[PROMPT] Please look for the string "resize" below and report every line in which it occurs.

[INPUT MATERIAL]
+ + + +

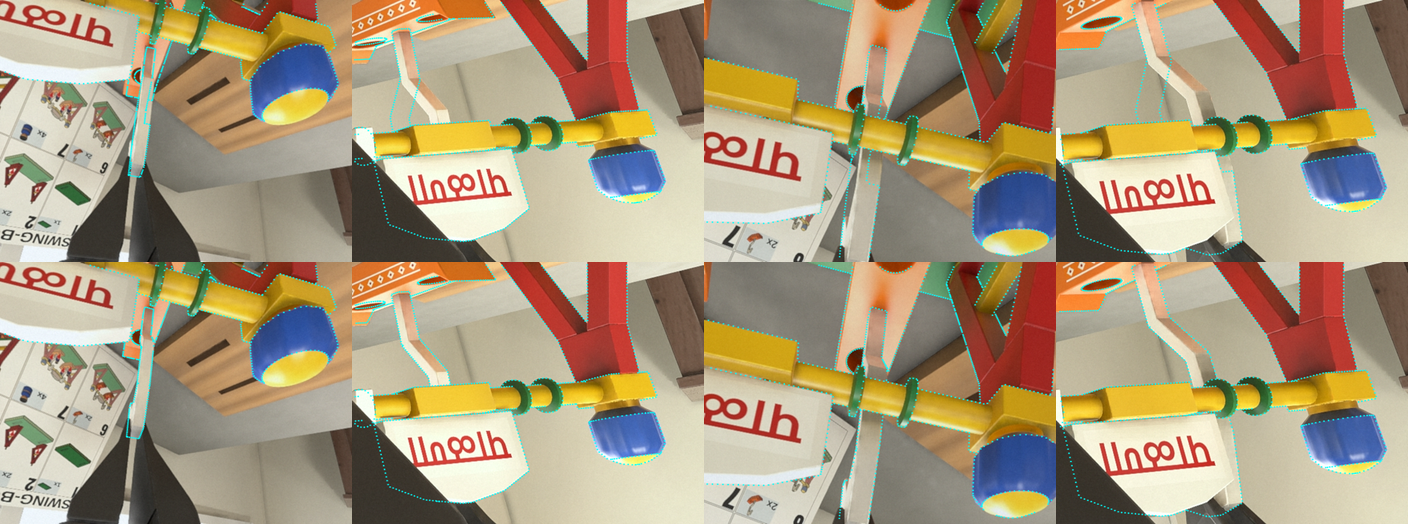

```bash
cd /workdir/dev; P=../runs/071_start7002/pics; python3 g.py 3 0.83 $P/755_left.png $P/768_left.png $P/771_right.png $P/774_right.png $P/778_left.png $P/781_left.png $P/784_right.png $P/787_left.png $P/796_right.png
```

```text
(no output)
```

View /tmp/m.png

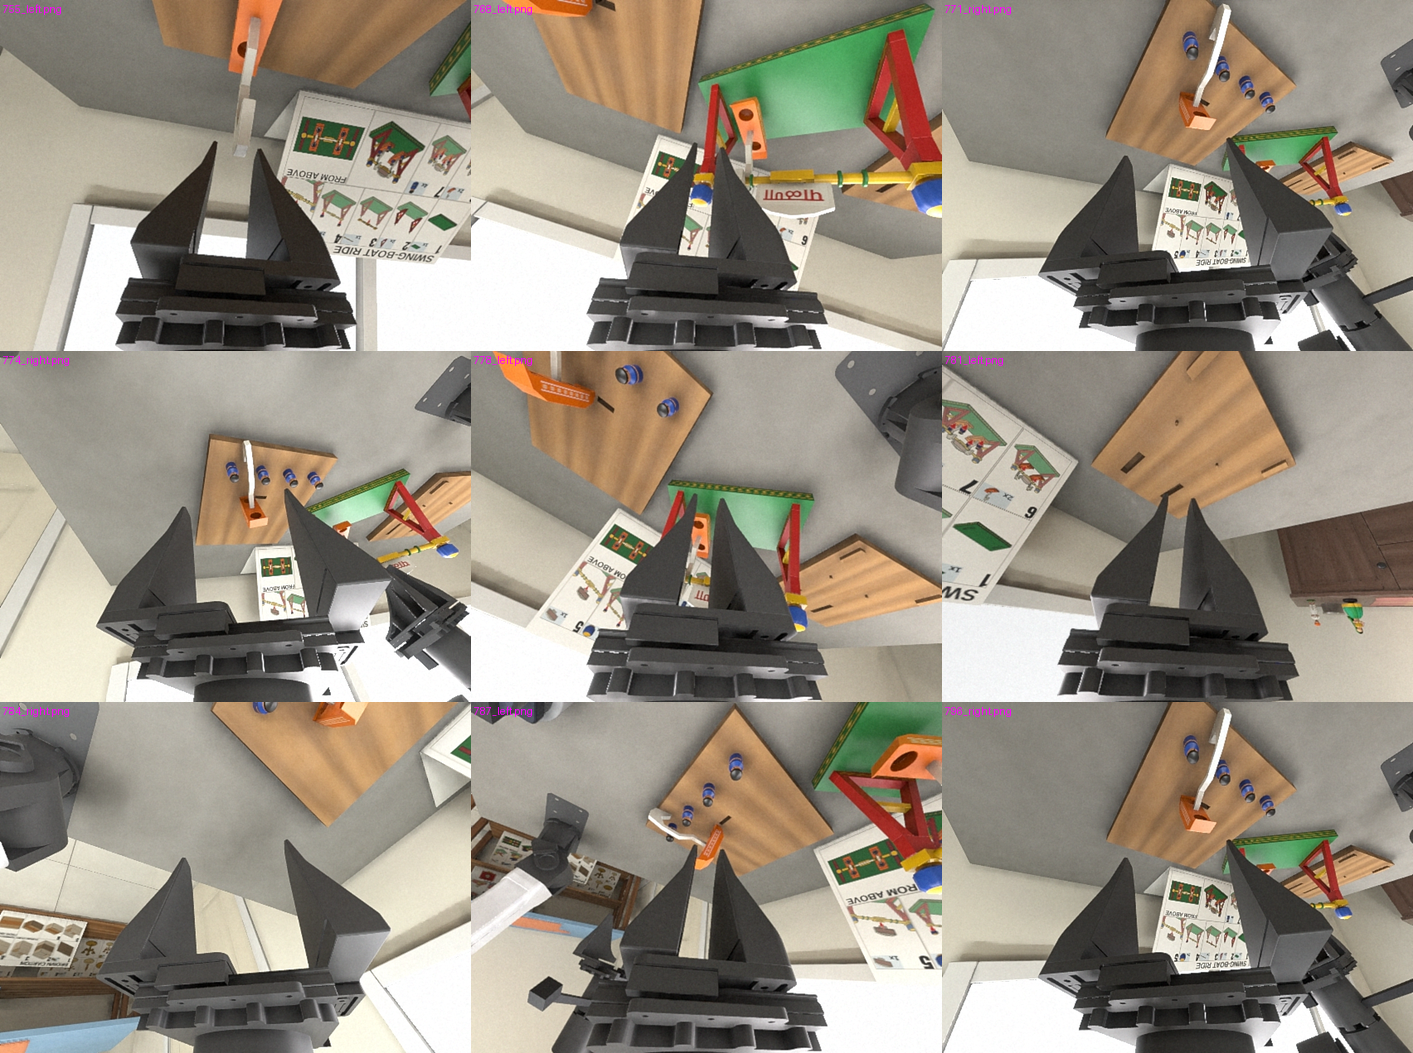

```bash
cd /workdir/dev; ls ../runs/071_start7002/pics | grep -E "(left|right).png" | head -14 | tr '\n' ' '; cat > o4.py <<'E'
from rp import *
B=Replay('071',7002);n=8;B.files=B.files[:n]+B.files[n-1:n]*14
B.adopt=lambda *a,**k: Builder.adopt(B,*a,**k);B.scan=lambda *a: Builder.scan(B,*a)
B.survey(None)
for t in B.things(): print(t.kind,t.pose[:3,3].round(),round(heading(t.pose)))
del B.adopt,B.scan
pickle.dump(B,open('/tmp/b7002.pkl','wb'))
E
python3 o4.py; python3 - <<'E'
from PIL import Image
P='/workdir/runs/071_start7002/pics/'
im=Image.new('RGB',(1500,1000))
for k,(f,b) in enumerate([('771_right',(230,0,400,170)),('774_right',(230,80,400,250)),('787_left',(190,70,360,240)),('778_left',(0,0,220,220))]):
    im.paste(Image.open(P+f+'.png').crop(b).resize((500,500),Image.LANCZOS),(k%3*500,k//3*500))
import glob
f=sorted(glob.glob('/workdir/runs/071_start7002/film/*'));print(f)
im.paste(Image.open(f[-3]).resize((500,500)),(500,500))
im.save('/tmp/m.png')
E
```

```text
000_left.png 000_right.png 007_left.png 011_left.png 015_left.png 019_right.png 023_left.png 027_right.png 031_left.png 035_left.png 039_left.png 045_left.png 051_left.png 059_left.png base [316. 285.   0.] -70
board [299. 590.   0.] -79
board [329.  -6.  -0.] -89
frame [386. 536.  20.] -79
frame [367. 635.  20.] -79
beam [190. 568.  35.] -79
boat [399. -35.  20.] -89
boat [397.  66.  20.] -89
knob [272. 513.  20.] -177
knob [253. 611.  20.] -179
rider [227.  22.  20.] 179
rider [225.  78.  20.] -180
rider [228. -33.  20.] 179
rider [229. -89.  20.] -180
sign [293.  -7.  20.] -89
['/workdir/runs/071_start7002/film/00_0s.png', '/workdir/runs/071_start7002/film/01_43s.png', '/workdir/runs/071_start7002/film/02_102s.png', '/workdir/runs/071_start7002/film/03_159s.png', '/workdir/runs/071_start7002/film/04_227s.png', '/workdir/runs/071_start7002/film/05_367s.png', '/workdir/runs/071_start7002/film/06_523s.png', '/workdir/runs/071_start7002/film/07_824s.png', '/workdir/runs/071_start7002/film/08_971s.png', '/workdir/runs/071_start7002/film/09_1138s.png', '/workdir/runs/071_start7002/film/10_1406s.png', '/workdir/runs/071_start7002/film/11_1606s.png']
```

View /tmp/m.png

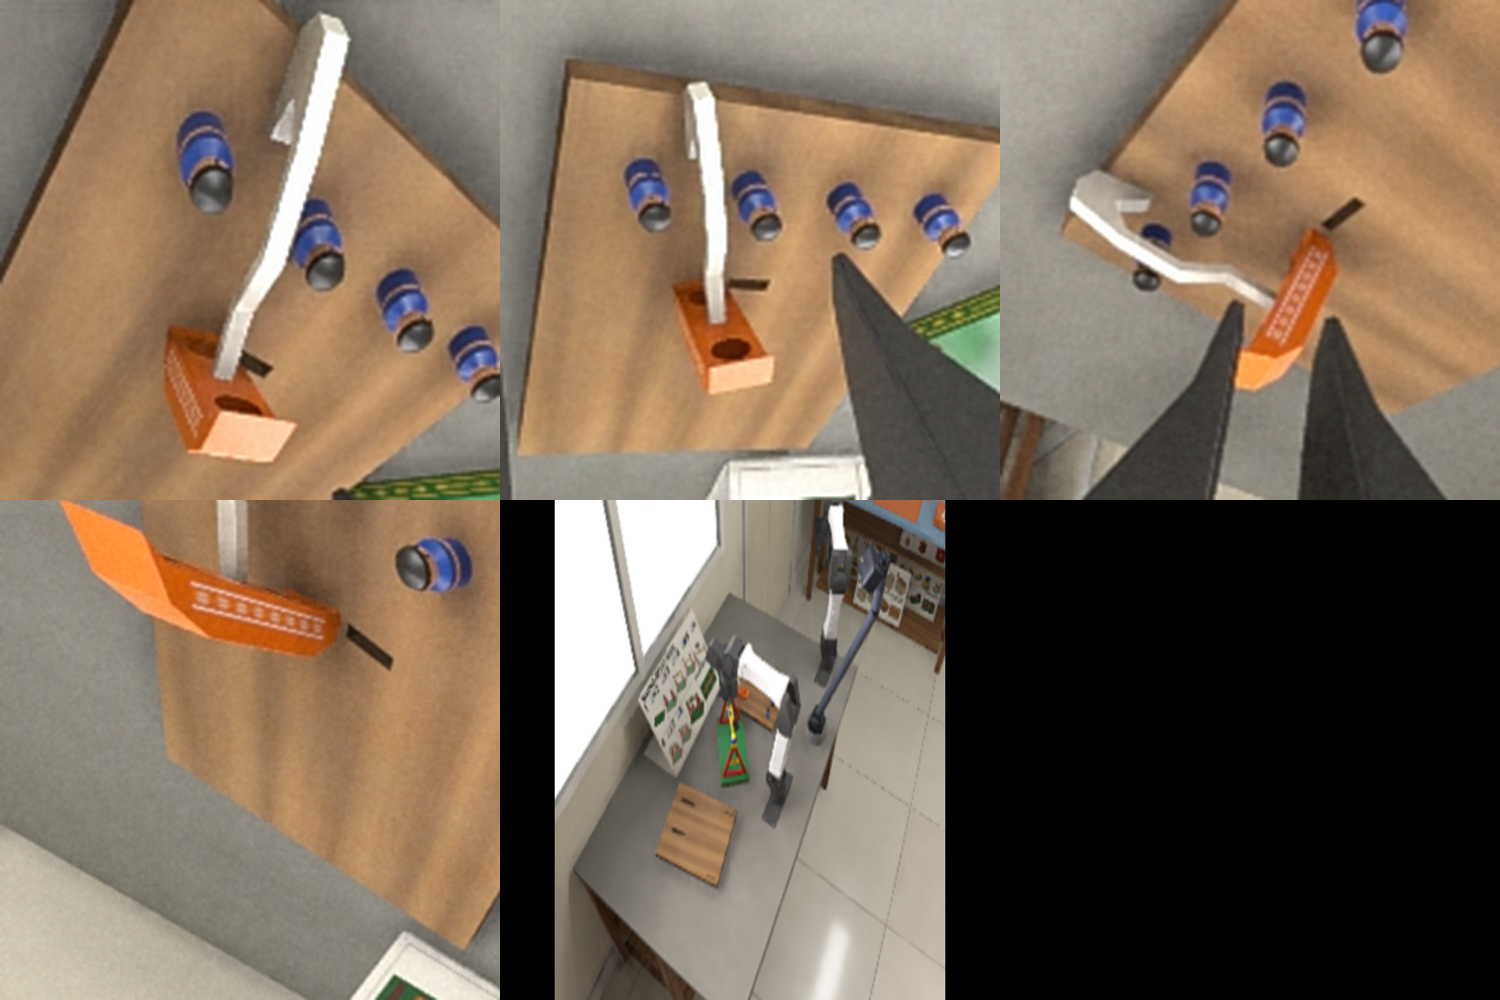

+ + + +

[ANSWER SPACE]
    im.paste(Image.open(P+f+'.png').crop(b).resize((500,500),Image.LANCZOS),(k%3*500,k//3*500))
im.paste(Image.open(f[-3]).resize((500,500)),(500,500))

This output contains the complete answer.